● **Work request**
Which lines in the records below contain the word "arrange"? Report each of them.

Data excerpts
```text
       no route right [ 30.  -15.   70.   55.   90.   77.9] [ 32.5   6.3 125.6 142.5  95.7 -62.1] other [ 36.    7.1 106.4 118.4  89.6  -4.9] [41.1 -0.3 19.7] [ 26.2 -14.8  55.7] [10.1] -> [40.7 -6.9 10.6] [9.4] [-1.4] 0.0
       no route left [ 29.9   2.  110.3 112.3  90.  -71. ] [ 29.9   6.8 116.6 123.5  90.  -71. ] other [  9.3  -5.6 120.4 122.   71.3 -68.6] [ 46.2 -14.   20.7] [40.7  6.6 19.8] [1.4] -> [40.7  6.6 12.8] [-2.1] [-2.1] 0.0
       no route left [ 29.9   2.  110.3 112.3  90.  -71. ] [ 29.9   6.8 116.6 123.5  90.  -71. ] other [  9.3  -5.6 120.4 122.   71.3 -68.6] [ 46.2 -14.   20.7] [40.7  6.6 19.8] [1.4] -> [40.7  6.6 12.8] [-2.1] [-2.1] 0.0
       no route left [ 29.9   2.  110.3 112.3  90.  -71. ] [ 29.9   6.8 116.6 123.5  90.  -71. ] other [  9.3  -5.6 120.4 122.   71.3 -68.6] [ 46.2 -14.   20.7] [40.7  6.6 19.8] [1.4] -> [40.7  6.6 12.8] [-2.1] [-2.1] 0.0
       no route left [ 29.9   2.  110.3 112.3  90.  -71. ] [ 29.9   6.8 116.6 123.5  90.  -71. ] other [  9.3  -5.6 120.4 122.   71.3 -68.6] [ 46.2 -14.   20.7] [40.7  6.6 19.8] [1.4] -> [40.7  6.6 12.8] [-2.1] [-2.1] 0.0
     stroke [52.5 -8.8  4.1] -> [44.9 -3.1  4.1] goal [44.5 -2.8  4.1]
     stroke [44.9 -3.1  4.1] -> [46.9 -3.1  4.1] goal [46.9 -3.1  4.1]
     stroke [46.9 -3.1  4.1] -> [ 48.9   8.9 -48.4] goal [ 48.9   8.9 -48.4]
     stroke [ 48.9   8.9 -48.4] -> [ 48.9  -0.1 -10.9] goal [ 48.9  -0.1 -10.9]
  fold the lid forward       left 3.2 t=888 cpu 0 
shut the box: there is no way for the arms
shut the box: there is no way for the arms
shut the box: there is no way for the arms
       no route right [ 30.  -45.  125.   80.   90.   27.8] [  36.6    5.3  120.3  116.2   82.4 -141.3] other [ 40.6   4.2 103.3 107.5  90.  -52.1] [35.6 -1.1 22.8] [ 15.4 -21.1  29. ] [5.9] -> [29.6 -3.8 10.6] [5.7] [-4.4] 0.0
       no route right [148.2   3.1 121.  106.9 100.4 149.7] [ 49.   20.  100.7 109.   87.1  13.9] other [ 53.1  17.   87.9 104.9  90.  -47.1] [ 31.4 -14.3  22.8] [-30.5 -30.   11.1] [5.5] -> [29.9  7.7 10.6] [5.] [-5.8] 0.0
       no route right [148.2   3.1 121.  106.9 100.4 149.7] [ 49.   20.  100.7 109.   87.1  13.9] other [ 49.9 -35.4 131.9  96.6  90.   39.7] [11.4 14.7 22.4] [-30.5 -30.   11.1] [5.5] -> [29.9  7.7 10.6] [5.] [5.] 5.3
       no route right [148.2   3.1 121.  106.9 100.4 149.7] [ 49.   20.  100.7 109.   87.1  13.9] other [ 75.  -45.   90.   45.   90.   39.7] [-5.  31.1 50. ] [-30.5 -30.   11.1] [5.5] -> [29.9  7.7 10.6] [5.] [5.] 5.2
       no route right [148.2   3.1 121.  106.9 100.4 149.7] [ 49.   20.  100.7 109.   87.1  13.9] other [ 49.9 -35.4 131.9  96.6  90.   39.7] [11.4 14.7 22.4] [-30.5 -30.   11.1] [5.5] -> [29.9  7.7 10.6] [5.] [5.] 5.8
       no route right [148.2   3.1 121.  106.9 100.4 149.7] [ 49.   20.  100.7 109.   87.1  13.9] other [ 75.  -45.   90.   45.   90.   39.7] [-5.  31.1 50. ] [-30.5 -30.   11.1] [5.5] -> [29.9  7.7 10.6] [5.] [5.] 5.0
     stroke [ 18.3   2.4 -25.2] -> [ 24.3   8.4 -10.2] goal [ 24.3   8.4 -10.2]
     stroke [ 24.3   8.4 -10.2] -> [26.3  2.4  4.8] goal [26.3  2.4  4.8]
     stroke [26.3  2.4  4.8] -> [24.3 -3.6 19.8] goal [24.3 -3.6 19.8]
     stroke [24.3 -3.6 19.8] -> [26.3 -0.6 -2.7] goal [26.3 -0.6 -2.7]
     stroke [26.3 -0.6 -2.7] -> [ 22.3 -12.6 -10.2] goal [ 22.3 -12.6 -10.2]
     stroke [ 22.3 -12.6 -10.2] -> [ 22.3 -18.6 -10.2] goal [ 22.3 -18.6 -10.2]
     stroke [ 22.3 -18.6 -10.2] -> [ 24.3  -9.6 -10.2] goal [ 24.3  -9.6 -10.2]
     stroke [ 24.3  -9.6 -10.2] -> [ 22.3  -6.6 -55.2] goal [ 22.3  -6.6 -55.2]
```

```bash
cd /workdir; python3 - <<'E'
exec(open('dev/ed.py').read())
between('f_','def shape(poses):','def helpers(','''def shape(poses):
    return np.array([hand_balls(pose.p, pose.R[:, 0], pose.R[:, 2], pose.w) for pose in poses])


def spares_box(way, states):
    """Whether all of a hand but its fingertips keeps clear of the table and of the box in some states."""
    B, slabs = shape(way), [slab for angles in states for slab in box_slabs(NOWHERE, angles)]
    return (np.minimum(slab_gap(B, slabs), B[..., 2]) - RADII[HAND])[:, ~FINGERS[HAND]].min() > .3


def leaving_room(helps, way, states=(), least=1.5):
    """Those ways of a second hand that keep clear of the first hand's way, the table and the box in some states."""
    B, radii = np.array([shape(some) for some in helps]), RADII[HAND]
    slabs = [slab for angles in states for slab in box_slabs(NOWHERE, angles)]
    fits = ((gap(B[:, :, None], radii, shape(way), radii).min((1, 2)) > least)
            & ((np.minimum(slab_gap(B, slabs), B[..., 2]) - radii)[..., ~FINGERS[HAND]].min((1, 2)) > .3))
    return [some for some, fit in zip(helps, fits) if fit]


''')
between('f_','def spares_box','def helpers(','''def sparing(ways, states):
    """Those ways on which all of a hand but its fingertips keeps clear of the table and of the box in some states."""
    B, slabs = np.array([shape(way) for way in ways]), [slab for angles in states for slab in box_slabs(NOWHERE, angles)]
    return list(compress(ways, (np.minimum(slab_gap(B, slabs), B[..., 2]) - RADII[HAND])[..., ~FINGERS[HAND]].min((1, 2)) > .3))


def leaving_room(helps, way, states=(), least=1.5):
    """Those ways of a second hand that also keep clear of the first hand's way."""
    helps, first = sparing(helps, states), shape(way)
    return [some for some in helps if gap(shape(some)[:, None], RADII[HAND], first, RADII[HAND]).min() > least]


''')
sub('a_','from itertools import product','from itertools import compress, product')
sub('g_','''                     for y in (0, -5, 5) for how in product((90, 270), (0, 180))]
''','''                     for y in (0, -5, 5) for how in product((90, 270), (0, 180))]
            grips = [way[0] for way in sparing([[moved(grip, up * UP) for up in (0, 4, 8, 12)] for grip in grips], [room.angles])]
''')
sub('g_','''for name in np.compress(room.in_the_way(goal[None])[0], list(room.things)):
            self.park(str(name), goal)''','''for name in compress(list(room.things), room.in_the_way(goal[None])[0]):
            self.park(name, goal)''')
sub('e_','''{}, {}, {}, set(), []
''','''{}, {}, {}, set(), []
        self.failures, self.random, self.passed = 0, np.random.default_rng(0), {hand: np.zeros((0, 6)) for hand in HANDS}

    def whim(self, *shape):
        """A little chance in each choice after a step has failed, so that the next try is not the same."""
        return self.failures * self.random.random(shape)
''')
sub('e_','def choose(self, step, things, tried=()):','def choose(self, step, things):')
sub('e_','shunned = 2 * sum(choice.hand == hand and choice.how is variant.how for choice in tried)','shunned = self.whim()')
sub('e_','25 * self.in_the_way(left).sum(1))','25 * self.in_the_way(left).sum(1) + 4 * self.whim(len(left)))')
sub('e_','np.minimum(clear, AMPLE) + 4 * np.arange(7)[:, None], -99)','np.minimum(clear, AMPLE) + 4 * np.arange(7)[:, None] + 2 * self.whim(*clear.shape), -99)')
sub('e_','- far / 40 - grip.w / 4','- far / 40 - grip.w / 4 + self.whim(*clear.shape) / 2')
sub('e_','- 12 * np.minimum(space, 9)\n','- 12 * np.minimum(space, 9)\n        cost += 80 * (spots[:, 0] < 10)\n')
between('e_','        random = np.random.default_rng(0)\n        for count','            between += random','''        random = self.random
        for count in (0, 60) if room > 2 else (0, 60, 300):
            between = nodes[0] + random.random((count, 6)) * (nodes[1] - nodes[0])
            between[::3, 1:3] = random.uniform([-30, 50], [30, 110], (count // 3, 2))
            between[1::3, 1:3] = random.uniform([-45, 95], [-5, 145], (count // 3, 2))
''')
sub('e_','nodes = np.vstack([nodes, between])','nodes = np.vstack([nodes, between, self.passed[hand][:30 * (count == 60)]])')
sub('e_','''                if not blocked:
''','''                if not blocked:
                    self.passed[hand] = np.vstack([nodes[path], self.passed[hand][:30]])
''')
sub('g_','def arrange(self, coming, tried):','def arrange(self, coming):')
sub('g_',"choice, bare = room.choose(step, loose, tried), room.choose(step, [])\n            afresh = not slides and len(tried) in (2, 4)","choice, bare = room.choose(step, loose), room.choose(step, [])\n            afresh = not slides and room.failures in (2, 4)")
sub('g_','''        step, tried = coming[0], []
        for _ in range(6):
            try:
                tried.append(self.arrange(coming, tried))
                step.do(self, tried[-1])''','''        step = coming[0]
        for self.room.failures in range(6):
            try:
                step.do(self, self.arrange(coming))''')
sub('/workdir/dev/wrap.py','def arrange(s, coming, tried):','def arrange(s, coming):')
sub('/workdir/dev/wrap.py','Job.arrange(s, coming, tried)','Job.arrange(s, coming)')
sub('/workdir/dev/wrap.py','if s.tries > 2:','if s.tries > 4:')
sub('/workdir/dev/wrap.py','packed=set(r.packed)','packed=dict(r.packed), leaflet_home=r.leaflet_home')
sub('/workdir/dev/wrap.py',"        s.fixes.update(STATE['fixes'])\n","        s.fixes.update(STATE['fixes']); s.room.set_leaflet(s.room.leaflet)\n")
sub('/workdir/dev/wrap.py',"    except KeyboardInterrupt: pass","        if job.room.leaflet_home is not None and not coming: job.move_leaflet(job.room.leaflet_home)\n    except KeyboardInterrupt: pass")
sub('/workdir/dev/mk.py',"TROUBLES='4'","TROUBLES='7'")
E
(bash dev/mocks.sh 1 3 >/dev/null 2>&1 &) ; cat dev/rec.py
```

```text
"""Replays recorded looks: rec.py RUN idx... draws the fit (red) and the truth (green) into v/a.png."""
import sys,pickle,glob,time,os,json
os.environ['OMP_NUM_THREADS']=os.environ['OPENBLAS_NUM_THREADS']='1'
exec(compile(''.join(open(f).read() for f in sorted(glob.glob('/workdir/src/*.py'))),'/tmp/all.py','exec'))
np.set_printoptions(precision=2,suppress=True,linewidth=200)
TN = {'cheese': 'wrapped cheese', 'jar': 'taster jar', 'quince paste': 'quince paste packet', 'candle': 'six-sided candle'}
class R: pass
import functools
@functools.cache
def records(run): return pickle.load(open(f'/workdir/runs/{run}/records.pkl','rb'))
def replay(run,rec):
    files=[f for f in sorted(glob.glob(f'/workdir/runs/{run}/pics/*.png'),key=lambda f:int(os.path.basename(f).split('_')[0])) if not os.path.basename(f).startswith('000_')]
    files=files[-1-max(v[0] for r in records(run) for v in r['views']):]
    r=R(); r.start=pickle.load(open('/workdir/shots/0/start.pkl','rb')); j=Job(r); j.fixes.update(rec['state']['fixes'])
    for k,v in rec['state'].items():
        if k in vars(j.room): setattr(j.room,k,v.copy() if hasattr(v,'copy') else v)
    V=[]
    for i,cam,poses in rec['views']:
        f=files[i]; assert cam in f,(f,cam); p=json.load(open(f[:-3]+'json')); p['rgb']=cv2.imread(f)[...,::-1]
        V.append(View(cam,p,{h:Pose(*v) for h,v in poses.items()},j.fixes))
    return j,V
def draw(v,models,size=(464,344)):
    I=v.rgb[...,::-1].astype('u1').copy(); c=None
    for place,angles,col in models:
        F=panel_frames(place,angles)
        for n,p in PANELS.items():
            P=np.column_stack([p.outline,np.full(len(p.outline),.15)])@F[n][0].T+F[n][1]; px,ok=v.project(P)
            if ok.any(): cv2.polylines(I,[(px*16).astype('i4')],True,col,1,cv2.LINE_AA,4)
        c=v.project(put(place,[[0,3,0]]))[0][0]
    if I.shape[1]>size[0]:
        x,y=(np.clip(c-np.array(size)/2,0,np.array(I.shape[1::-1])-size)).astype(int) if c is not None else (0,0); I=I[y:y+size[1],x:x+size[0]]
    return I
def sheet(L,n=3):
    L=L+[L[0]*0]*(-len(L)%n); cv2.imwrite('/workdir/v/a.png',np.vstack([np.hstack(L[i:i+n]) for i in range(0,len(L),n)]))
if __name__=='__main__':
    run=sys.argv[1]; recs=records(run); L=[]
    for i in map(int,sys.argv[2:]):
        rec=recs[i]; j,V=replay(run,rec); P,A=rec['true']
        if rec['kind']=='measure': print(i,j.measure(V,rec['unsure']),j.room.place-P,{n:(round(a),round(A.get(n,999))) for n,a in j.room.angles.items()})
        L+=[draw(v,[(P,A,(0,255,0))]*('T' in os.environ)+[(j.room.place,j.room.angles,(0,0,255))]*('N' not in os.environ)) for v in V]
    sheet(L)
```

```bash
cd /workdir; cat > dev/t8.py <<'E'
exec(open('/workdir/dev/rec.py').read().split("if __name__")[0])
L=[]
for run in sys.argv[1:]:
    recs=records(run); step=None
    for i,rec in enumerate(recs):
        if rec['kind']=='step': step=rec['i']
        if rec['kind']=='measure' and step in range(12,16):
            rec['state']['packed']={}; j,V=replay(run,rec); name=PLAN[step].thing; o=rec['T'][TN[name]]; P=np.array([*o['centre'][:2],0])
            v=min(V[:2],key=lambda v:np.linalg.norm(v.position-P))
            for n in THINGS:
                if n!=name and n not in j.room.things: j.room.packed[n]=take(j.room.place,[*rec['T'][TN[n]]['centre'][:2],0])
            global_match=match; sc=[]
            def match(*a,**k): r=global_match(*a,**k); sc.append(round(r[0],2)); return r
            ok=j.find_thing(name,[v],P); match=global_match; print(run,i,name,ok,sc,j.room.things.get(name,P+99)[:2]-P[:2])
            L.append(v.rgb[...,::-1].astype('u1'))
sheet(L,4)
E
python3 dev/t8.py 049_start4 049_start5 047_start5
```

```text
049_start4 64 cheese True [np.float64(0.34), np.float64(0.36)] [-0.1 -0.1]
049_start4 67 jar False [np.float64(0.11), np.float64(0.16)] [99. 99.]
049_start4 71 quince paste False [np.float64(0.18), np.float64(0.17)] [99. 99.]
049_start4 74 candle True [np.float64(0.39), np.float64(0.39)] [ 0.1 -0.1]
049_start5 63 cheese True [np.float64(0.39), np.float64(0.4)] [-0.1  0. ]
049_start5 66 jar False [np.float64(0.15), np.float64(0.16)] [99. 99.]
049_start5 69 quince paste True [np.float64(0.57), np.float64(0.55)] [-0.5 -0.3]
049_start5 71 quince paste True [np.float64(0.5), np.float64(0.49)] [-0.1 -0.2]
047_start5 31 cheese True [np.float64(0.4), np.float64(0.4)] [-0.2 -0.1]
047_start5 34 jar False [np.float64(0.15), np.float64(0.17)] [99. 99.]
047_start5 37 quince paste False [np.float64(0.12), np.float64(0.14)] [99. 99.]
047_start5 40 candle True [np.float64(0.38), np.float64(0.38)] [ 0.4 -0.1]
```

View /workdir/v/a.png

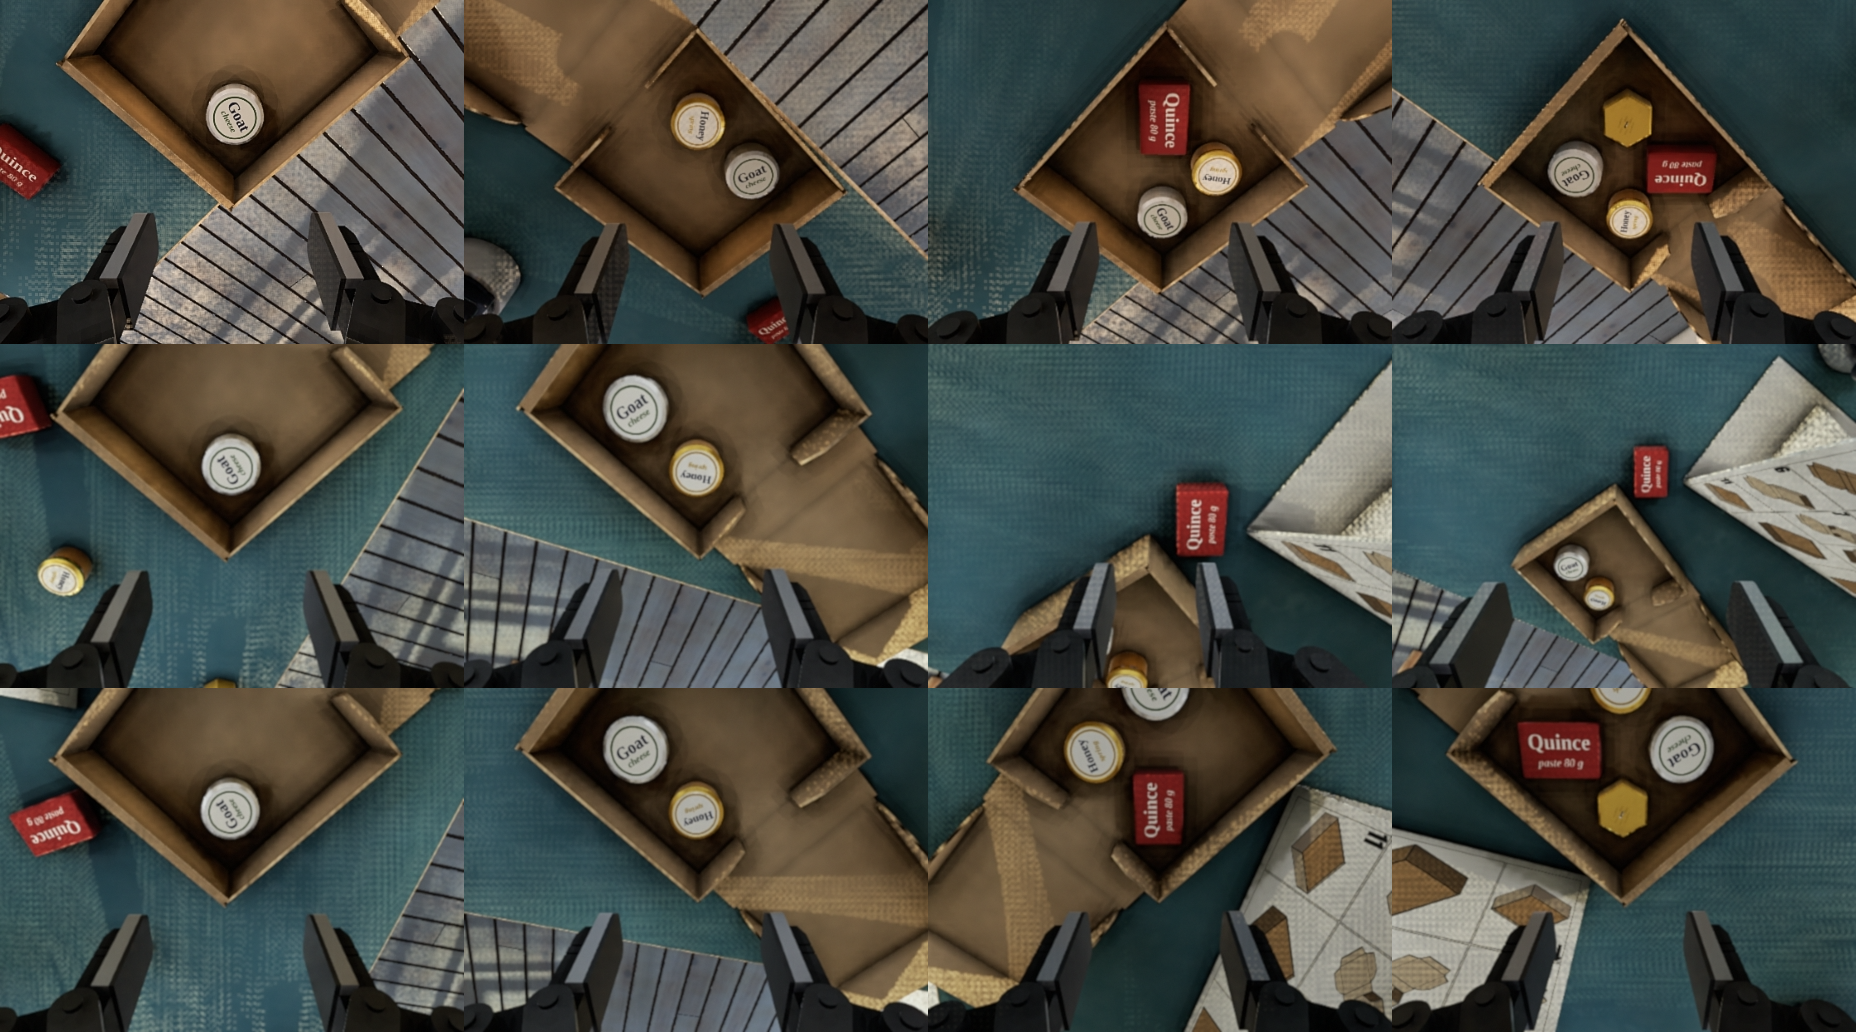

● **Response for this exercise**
sub('g_','def arrange(self, coming, tried):','def arrange(self, coming):')
                tried.append(self.arrange(coming, tried))
                step.do(self, self.arrange(coming))''')
sub('/workdir/dev/wrap.py','def arrange(s, coming, tried):','def arrange(s, coming):')
sub('/workdir/dev/wrap.py','Job.arrange(s, coming, tried)','Job.arrange(s, coming)')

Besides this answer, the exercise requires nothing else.